In the spring of 2021, Lightfoot also convened a multi-sector Returning Residents Working Group to shape city policy in that area. With the group made up of community leaders, advocates and residents with lived experience, the goal is to create a program that better supports returning residents.

Lightfoot leans on personal experience.

“As the sister of a man who spent more than a decade of his life incarcerated, I have seen firsthand the incredible barriers and challenges faced by people seeking to rebuild and reshape their lives as they exit the criminal justice system,” she said. “When I became mayor, I knew that I owed it to my brother, and the millions of people facing those same challenges that he faced, to ensure that Chicago became a welcoming city for people who have paid their debt to society and are seeking to build productive and meaningful lives post-incarceration.”
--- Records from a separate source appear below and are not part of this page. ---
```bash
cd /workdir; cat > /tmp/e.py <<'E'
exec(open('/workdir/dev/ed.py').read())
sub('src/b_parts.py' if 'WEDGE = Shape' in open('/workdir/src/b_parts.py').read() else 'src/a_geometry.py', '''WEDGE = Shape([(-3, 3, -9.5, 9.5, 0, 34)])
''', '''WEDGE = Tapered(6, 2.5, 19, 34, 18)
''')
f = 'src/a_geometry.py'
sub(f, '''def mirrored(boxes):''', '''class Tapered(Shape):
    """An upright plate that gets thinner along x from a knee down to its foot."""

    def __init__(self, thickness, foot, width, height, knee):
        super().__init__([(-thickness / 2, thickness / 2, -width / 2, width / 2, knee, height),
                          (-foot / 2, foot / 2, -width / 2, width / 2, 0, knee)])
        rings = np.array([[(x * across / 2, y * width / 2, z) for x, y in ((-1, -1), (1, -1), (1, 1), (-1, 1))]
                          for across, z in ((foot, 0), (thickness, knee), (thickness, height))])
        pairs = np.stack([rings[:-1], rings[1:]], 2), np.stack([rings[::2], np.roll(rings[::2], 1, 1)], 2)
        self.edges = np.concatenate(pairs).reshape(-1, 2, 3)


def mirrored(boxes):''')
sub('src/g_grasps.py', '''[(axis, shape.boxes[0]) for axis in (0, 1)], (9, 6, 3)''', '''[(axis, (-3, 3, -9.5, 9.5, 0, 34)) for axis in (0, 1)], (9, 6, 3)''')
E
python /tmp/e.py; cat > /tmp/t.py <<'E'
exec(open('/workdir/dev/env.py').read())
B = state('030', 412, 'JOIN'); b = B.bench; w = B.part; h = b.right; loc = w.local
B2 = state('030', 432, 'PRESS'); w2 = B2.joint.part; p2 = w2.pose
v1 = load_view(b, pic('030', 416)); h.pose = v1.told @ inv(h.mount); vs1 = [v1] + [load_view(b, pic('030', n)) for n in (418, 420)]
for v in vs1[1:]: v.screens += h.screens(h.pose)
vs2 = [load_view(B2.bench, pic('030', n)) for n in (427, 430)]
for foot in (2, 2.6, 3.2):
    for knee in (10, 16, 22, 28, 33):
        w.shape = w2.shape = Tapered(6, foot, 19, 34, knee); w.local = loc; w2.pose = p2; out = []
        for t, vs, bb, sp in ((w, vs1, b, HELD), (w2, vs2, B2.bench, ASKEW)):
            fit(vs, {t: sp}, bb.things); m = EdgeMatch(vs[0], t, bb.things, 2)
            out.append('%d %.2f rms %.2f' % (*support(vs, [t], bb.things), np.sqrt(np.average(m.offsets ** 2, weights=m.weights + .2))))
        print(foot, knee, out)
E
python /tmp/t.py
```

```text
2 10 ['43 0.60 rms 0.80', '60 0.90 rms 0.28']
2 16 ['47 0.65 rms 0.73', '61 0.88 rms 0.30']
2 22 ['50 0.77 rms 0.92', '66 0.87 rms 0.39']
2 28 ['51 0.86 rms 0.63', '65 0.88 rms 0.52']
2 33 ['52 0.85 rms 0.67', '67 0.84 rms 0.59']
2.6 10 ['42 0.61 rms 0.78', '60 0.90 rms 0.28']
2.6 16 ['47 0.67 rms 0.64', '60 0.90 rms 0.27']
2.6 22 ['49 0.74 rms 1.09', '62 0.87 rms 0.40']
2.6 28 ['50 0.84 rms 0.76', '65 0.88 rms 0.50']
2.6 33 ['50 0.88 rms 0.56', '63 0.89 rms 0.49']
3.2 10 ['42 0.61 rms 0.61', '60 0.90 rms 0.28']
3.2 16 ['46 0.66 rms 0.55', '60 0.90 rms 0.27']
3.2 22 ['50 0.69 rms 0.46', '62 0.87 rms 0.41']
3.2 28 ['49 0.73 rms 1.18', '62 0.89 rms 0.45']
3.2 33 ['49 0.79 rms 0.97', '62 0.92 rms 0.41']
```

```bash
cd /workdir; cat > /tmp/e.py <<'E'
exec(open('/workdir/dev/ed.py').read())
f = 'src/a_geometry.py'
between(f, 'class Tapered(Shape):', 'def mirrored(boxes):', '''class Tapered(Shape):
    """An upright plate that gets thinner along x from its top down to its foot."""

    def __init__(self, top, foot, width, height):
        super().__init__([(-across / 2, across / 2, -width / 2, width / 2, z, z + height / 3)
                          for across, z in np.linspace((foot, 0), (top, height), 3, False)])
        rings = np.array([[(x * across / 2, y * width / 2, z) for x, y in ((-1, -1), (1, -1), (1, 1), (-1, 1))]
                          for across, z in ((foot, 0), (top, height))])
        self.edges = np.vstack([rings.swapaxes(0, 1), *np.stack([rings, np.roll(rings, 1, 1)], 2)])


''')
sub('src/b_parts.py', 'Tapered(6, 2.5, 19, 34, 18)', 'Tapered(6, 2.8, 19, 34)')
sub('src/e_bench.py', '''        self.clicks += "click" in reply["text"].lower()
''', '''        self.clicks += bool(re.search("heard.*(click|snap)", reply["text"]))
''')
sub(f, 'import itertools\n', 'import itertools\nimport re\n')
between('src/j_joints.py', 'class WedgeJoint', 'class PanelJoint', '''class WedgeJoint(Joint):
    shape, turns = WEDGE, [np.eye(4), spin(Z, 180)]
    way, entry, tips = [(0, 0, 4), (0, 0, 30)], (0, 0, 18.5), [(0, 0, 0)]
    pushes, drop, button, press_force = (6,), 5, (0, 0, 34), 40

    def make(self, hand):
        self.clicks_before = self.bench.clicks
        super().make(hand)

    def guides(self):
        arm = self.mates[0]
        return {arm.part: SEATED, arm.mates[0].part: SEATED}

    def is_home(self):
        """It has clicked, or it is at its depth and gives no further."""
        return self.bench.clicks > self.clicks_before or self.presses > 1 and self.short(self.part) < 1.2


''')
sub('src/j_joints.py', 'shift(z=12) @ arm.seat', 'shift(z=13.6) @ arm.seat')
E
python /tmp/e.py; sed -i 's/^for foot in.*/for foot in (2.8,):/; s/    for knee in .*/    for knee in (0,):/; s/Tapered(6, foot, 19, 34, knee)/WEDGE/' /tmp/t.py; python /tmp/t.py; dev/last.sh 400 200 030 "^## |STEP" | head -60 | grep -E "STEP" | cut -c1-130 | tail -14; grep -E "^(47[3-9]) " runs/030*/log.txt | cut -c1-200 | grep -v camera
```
Going back to 2005, a study on recidivism followed 401,288 state prisoners who were released in 2005, finding that approximately 68% of them were arrested again within three years and 83% of them had been arrested again within nine years, at which time the study had concluded.

This year, the violence in Chicago has only escalated, with the city’s shooting and homicide numbers over the first eight months of the year outpacing last year’s totals, WTTW reported.

In the month of August alone, Chicago recorded 78 homicides, making it the second deadliest August in more than two decades, according to ABC7. The most recent totals included the death of police Officer Ella French, who was fatally shot during a traffic stop not long before her 30th birthday. With COVID-19 also wreaking havoc, 2020 ended with Cook County recording a record 16,049 deaths for the year.

In 2020, the number of shootings and murders in Chicago jumped by more than 50%, with murders up to 769 from 495 in 2019.